Interactions Between Processes

Tom Kelliher, CS42

Sept. 18, 1996

Cooperating Processes

Types of processes:

1. Independent --- No sharing.

2. Cooperating --- Share data.

Reasons for design cooperating processes:

1. Information sharing (shared file).

2. Computation speedup.

3. Modularity.

4. Convenience. Example: editing, compiling, printing in parallel. (Aren't these just multiple independent processes?)

Bounded Buffer Problem

Two cooperating processes: producer, consumer.

Global data:

const int N = 10;

int buffer[N];
int in = 0;
int out = 0;
int full = 0;
int empty = N;

Producer:

while (1)
{
   while (empty == 0)
      ;

   buffer[in] = inData;
   in = ++in % N;
   --empty;
   ++full;
}

Consumer:

while (1)
{
   while (full == 0)
      ;

   outData = buffer[out];
   out = ++out % N;
   --full;
   ++empty;
}

Threads

Heavyweight process --- expensive context switch.

Thread:

1. Lightweight process.

2. Consist of PC, general purpose register state, stack.

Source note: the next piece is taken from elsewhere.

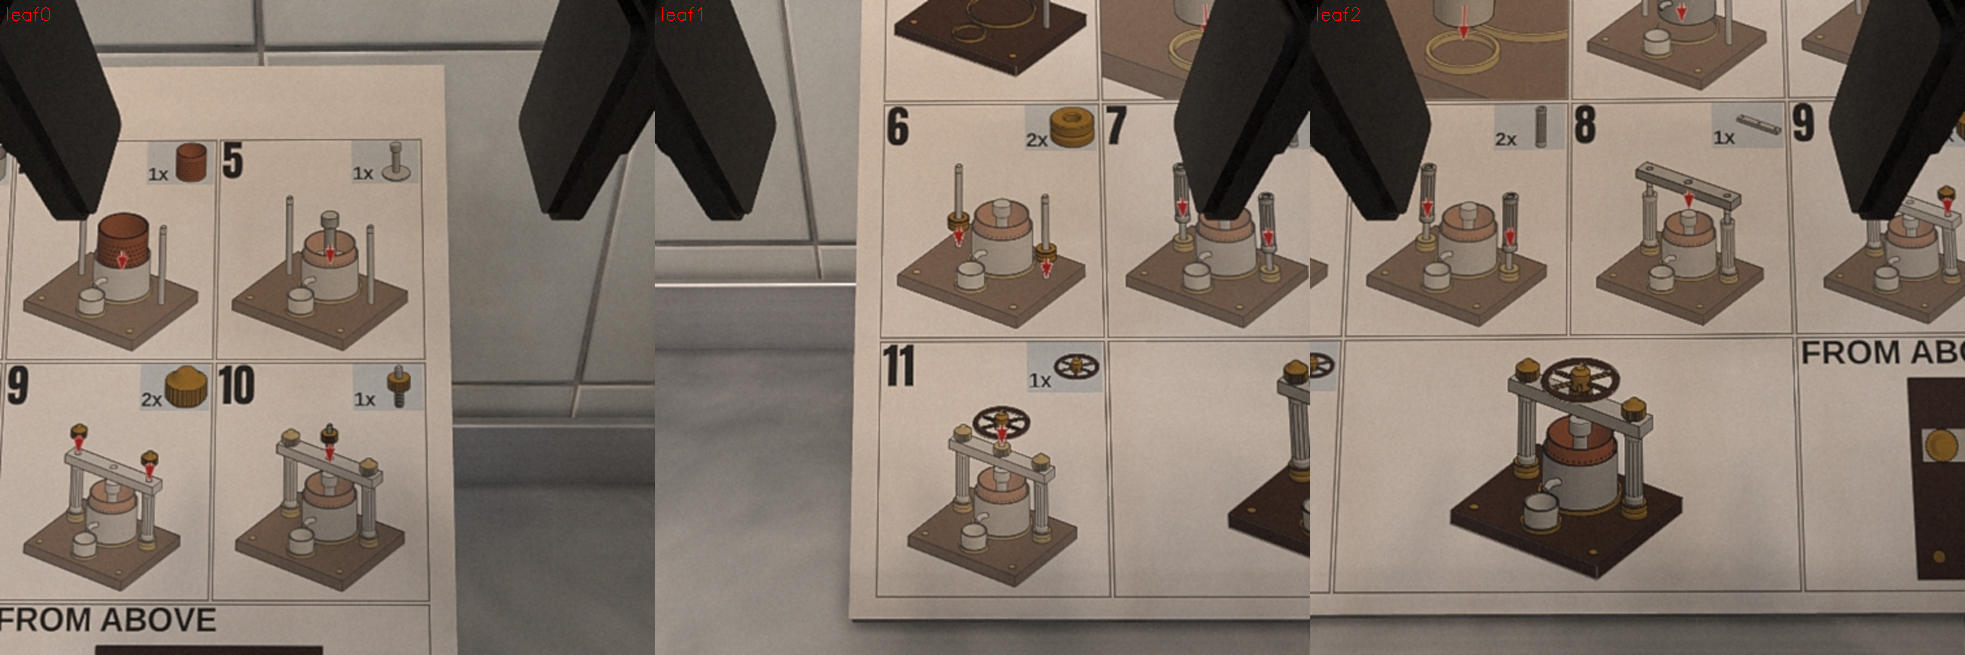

3. Shares code, heap, resources with peer threads.

4. Easy context switches.

Task: peer threads, shared memory and resources.

Can peer threads scribble over each other?

What about non-peer threads?

User-level threads:

1. Implemented in user-level libraries; no system calls.

2. Kernel only knows about the task.

3. Threads schedule themselves within task.

4. Advantage: fast context switch.

5. Disadvantages:
   1. Unbalanced kernel level scheduling.

   2. If one thread blocks on a system call, peer threads are also blocked.

Kernel-level threads:

1. Kernel knows of individual threads.

2. Advantage: If a thread blocks, its peers can still proceed.

3. Disadvantage: Slower context switch (kernel involved).

How do threads compare to processes?

1. Context switch time.

2. Shared data space. (Improved throughput for file server: shared data, quicker response.)

Example: Solaris 2

User-level threads multiplexed upon lightweight processes:

IPC Mechanisms

Basics: send(), receive() primitives.

Design Issues:

1. Link establishment mechanisms:
   1. Direct or indirect naming.

   2. Circuit or no circuit.

2. More than two processes per link (multicasting).

3. Link buffering:
   1. Zero capacity.

   2. Bounded capacity.

   3. Infinite capacity.

4. Variable- or fixed-size messages.

5. Unidirectional or bidirectional links (symmetry).

6. Resolving lost messages.

7. Resolving out-of-order messages.

8. Resolving duplicated messages.

Mailboxes --- An Indirect Communication Mechanism

Resources owned by kernel.

Messages kept in a queue.

Assume:

1. Only allocating process may execute receive.

2. Any process (including ``owner'') may send.

3. Variable-sized messages.

4. Infinite capacity.

Primitives:

1. int AllocateMB(void)

2. int Send(int mb, char* message)

3. int Receive(int mb, char* message)

4. int FreeMB(int mb)

Example: Process Synchronization

Consider:

Process1()
{
   ...
   S1;
   ...
}

Process2()
{
   ...
   S2;
   ...
}

Example: Tape Drive Allocation and Use

The situation:

Tape allocator process:

initialize();
while (1)
{
   Receive(Tamb, message);
   if (message is a request)

      if (there are enough tape drives)

         for each tape drive being allocated
         {
            fork a handler daemon;
            send daemon mb # in message to requesting process;
            update lists;
         }

      else

         send a rejection message;

   else if (message is a return)
   {
      update lists;
      send an ack message;
   }

   else

      ignore illegal messages;
}

Summary of user process actions:

1. Send request to tape allocator.

2. Receive message back giving mailbox(es) to use in communicating with tape drive(s).

3. Start sending/receiving with tape drive daemon(s).

4. Close tape drives.

5. Send message to tape allocator returning tape drive(s).